(CBS/AP) Ellen DeGeneres, who broke ground in 1997 as the first lead character on prime-time TV to reveal she was gay, is winning the nation's top humor prize.
The Kennedy Center for the Performing Arts announced Tuesday that DeGeneres will receive the 15th annual Mark Twain Prize for American Humor. She will be honored Oct. 22 with a lineup of star performers in a tribute show that will be recorded for broadcast at a later date.
In a written statement, DeGeneres said receiving the same award as past honorees Bill Cosby, Tina Fey and Will Ferrell makes her wonder, "Why didn't I get this sooner?"
It was 15 years ago - just before the humor prize was created - when DeGeneres came out on Time magazine's cover and as her character on the sitcom "Ellen" to a record 46 million viewers.
Cappy McGarr, an executive producer for the Mark Twain Prize show and a Kennedy Center board member, said, "She's not just a comedian," he said. "She's really a miracle worker. She got the president to dance, the first lady to do pushups and (Republican) Tom Delay to laugh."
The New Orleans native got her start as an emcee at a local comedy club in her hometown. In 1982, a videotape of her club performance won DeGeneres Showtime's "Funniest Person in America." By 1986, she appeared on "The Tonight Show" and became the first female comedian summoned to Johnny Carson's desk to chat about her performance.

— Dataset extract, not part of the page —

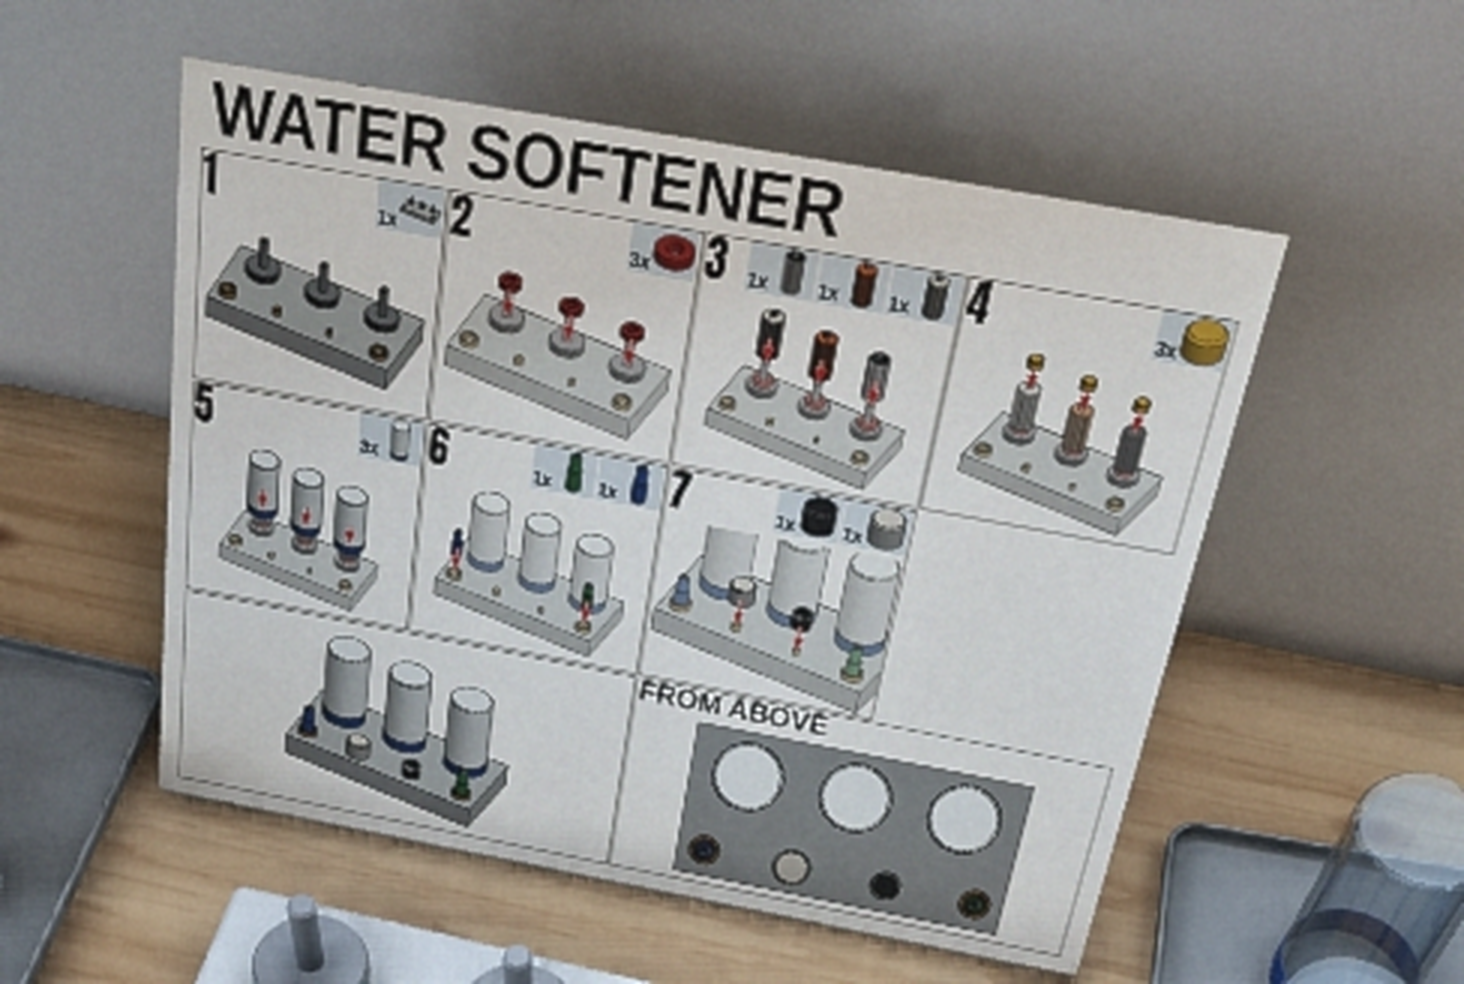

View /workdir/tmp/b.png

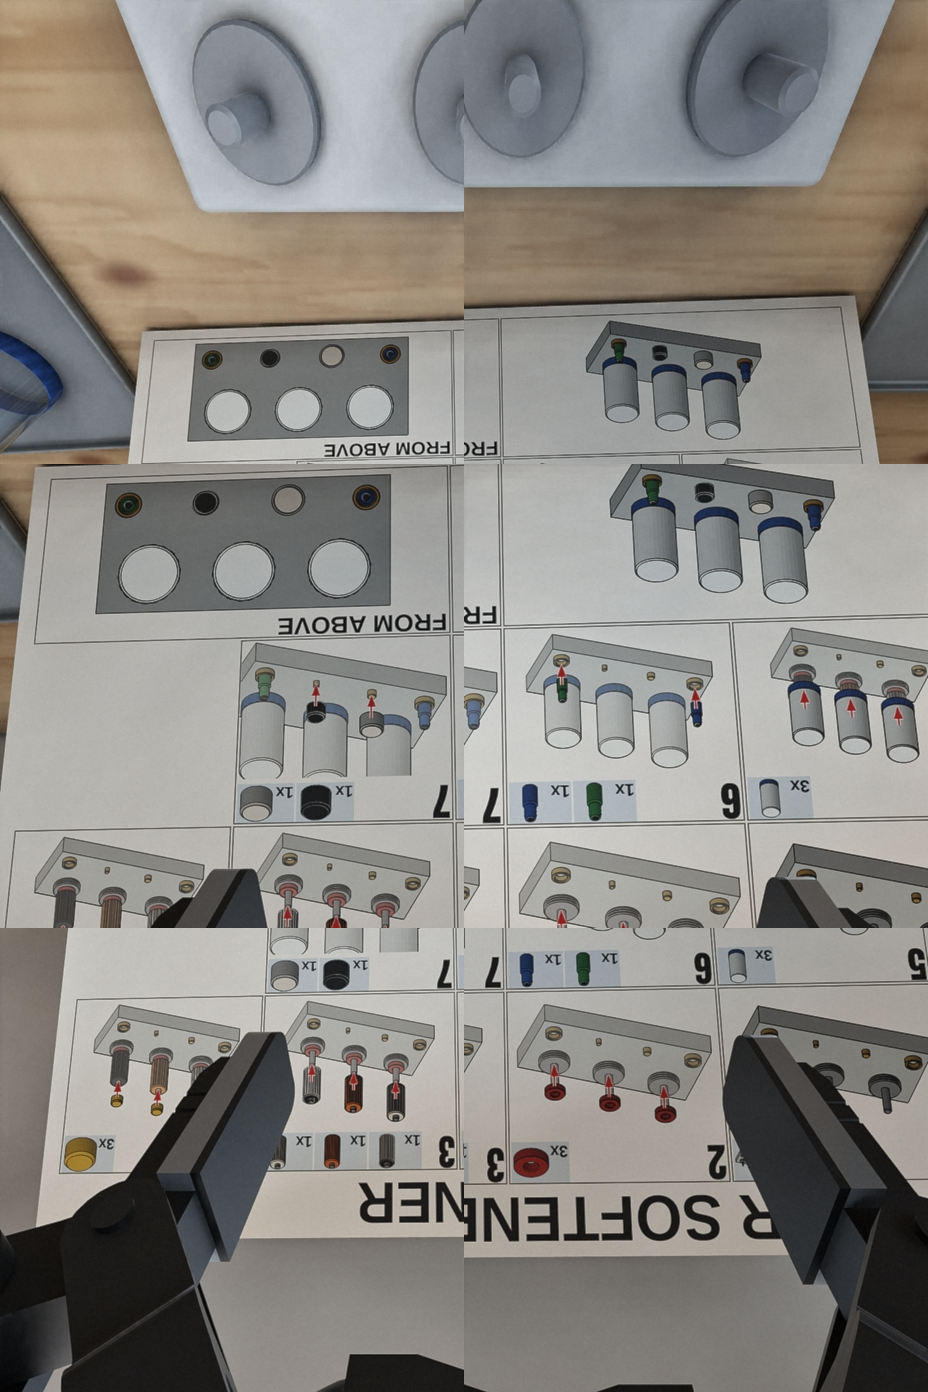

The Mark Twain prize honors people who have an impact on society in the tradition of Samuel Clemens, better known as Twain, as a social commentator and satirist.
McGarr said the Kennedy Center, which awards the prize, is not making a political statement by selecting the trailblazing DeGeneres.
"This has nothing to do with any political issue," he said. "But she's brilliantly shined a light on society, and that's what Mark Twain did."
Other Mark Twain Prize honorees have included Tina Fey, Will Ferrell, George Carlin and Steve Martin.